M. Pierre-Louis Portier (PDC). Je serai bref. Je ne suis pas, comme M. Grobet ou M. Blanc, originaire de Lausanne... Vous connaissez mon origine ! (Exclamations.)

Je crois pouvoir dire que je connais bien cette région, et j'aimerais très simplement corroborer les propos des préopinants. En effet, ce terrain - ne serait-ce que lui, parce que je connais moins la villa - est très largement sous-estimé. Il y a donc lieu de revoir cette expertise avant de traiter cet objet en commission.

Le président. Merci, Monsieur le député. En ce qui me concerne, sachez que je suis originaire de Lutry, et que c'est là que nous nous rendrons pour la sortie du Grand Conseil, Mesdames et Messieurs les députés ! (Exclamations.)

Monsieur Moutinot, je vous donne la parole.

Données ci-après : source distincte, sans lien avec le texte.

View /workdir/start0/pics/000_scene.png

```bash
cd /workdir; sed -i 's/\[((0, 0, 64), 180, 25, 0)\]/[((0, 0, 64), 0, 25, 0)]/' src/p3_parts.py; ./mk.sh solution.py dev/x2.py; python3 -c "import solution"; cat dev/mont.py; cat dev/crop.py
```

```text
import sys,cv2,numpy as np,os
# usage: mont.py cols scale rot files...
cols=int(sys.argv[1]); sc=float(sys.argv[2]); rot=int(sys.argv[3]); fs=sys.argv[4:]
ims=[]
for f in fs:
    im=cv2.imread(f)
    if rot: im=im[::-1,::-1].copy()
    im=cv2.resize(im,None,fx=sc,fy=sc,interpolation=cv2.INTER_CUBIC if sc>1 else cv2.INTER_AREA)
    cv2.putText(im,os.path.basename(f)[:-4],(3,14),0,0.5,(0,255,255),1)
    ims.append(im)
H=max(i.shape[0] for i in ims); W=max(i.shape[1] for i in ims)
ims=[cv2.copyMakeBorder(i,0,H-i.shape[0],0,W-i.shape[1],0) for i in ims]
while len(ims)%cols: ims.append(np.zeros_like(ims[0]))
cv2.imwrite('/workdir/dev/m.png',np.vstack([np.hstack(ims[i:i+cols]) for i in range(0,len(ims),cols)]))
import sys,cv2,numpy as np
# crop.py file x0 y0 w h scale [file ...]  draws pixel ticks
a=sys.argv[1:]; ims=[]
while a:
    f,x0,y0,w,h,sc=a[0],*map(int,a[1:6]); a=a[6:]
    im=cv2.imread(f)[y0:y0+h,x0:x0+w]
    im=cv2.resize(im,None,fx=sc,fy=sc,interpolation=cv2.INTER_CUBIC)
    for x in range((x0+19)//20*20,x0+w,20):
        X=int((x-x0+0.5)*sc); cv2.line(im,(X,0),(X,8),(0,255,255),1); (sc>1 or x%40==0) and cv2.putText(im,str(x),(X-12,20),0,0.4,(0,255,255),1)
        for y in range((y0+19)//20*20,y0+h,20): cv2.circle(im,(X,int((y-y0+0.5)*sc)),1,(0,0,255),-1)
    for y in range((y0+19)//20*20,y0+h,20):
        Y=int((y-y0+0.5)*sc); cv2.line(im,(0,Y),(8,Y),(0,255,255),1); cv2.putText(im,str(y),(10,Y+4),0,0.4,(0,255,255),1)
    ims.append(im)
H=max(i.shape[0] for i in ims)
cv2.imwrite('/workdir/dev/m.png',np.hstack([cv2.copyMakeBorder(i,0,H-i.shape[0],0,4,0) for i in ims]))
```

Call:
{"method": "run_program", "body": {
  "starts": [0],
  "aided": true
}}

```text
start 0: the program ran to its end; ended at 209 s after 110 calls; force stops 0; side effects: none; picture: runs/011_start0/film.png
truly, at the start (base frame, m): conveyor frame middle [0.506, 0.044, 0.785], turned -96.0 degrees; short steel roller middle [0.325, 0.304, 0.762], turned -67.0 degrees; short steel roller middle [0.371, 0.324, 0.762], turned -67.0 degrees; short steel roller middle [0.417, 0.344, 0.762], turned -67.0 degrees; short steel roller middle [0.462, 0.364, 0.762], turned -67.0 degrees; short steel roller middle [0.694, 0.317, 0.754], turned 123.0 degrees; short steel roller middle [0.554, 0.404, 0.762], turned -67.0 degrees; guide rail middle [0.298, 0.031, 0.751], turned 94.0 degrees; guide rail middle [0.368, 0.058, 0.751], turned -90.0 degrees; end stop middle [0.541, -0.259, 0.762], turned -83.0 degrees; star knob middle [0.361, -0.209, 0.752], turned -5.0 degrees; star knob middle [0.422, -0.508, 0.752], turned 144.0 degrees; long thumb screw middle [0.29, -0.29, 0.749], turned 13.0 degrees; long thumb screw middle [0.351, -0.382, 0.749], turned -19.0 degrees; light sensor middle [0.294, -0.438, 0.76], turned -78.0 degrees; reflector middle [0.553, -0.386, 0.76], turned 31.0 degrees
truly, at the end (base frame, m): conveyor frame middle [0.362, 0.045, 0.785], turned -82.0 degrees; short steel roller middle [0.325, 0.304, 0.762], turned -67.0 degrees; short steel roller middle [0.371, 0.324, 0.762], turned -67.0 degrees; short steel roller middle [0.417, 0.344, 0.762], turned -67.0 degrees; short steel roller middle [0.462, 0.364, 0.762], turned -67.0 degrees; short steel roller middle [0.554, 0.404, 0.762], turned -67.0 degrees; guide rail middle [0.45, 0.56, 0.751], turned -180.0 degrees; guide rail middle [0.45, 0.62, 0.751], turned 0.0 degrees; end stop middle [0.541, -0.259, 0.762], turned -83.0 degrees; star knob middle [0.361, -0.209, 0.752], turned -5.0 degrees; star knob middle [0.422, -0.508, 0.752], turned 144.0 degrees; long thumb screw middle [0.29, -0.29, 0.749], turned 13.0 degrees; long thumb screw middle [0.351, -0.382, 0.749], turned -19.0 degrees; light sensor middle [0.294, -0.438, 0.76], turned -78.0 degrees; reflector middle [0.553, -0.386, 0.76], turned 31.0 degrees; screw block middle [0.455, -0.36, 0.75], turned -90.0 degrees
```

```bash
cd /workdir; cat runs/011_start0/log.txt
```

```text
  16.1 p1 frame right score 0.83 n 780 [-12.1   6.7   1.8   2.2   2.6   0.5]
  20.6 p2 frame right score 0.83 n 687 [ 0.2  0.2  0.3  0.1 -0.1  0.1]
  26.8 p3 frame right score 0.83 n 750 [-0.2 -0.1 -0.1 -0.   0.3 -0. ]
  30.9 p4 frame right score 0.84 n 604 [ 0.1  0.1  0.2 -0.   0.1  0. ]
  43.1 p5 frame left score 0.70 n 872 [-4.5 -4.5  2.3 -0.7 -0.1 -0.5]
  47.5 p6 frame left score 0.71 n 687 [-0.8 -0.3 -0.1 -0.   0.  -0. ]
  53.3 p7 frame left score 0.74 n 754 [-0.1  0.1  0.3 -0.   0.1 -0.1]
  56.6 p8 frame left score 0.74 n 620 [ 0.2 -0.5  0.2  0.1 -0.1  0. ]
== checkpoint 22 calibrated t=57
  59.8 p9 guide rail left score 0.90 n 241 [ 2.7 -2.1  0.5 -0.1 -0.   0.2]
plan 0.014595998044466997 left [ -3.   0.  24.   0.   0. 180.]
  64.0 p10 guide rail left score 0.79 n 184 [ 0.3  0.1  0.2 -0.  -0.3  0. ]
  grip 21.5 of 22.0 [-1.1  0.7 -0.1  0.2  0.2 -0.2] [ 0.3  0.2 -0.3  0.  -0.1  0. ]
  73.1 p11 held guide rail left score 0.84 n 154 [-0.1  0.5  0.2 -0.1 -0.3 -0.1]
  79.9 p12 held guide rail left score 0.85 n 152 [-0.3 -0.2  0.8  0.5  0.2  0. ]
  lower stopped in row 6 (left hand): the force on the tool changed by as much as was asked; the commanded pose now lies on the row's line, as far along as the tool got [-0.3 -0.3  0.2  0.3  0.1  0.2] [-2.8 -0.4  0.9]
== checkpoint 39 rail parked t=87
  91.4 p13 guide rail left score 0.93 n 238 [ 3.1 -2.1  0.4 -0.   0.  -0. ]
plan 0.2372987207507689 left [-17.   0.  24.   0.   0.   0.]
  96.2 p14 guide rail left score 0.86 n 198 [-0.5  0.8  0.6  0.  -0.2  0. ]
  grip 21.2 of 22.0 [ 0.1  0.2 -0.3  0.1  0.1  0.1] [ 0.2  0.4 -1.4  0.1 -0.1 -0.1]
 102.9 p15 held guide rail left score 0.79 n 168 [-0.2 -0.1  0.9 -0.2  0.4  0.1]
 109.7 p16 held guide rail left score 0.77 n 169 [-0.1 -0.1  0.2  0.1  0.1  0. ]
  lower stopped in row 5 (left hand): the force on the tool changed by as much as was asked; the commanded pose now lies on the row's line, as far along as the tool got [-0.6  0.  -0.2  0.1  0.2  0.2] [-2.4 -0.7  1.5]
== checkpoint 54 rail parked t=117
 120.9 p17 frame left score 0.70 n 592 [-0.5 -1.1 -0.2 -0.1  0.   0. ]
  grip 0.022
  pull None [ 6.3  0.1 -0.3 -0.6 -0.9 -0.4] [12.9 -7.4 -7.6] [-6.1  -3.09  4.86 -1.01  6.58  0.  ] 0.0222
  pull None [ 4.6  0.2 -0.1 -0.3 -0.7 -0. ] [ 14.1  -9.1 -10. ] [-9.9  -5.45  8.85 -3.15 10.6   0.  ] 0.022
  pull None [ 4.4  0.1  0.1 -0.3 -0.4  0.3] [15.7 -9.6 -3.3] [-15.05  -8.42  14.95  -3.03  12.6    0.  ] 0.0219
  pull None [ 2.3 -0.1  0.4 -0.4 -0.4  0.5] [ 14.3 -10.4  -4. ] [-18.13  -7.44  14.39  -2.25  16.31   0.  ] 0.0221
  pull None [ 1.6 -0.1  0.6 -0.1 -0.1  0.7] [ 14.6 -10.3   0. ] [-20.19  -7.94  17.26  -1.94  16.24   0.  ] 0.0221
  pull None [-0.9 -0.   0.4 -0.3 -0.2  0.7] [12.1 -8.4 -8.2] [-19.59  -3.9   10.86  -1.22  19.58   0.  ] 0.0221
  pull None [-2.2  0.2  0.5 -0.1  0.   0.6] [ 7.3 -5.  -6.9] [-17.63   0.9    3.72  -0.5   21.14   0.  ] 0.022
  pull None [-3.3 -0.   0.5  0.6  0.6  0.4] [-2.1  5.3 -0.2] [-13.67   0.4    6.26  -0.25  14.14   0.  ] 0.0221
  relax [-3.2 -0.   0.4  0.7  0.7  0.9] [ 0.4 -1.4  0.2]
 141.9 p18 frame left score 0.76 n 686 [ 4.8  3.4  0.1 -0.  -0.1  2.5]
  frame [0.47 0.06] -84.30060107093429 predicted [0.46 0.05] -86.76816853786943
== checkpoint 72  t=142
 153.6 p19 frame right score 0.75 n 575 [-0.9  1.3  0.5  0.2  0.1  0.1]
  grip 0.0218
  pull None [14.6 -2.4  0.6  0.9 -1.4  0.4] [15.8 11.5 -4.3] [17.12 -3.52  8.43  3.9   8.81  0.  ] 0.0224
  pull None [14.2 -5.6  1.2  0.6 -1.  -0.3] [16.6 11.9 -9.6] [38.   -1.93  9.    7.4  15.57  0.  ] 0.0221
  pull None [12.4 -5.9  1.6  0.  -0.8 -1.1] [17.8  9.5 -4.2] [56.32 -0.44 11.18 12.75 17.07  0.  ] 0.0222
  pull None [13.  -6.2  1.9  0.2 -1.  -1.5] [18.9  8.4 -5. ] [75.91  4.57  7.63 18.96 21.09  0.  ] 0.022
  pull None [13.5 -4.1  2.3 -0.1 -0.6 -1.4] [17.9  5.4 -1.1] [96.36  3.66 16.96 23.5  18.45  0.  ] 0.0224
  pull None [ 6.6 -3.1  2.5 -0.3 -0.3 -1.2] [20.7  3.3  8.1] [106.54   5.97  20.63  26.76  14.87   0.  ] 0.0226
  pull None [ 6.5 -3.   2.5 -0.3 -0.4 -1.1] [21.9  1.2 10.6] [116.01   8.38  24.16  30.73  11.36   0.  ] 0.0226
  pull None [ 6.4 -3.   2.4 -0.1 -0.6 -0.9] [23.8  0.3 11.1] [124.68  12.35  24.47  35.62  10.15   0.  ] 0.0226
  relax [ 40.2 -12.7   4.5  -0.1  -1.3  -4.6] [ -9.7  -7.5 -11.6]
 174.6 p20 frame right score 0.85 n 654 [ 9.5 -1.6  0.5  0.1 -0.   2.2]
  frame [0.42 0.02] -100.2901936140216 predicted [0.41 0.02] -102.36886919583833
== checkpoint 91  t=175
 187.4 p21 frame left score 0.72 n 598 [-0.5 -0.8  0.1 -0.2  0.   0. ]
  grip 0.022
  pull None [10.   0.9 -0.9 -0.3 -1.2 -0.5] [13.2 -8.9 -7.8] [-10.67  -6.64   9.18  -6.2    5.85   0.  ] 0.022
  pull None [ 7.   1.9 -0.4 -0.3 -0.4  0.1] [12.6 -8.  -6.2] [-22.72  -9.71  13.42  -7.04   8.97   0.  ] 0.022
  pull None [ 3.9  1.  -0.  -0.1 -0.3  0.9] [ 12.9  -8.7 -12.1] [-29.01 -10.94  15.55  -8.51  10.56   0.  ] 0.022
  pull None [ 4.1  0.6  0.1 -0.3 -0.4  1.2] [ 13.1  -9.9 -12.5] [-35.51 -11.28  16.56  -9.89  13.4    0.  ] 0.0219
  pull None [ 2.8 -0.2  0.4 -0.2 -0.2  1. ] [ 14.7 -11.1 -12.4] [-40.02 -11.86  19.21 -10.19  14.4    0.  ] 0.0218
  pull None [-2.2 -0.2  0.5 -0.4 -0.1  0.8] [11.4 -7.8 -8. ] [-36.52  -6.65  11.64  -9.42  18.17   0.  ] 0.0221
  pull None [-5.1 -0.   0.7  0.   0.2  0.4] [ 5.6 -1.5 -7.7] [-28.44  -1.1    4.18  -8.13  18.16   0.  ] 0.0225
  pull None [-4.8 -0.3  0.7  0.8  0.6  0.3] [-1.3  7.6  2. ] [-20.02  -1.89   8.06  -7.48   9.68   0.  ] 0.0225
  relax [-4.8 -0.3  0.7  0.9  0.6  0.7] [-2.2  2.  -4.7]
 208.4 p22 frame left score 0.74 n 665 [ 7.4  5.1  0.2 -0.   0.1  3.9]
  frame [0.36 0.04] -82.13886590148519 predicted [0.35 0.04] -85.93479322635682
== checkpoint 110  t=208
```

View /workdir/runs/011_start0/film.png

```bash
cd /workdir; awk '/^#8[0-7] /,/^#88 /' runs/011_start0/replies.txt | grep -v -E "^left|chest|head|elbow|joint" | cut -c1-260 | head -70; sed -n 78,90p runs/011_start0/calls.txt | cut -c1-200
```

M. Laurent Moutinot, conseiller d'Etat. Si vous êtes unanimes à considérer que la propriété dont il est question dans ce projet de loi est sous-évaluée, je ne saurais vous contredire.

Il va de soi que je donnerai suite à votre demande et que la valeur même de cette propriété sera réévaluée. Mais nous aurons l'occasion d'en débattre en commission.

Monsieur Velasco, j'espère que, lorsque la valeur sera déterminée au goût du jour, vous renoncerez à une opposition purement dogmatique... (Remarques.)

Ce projet est renvoyé à la commission des finances.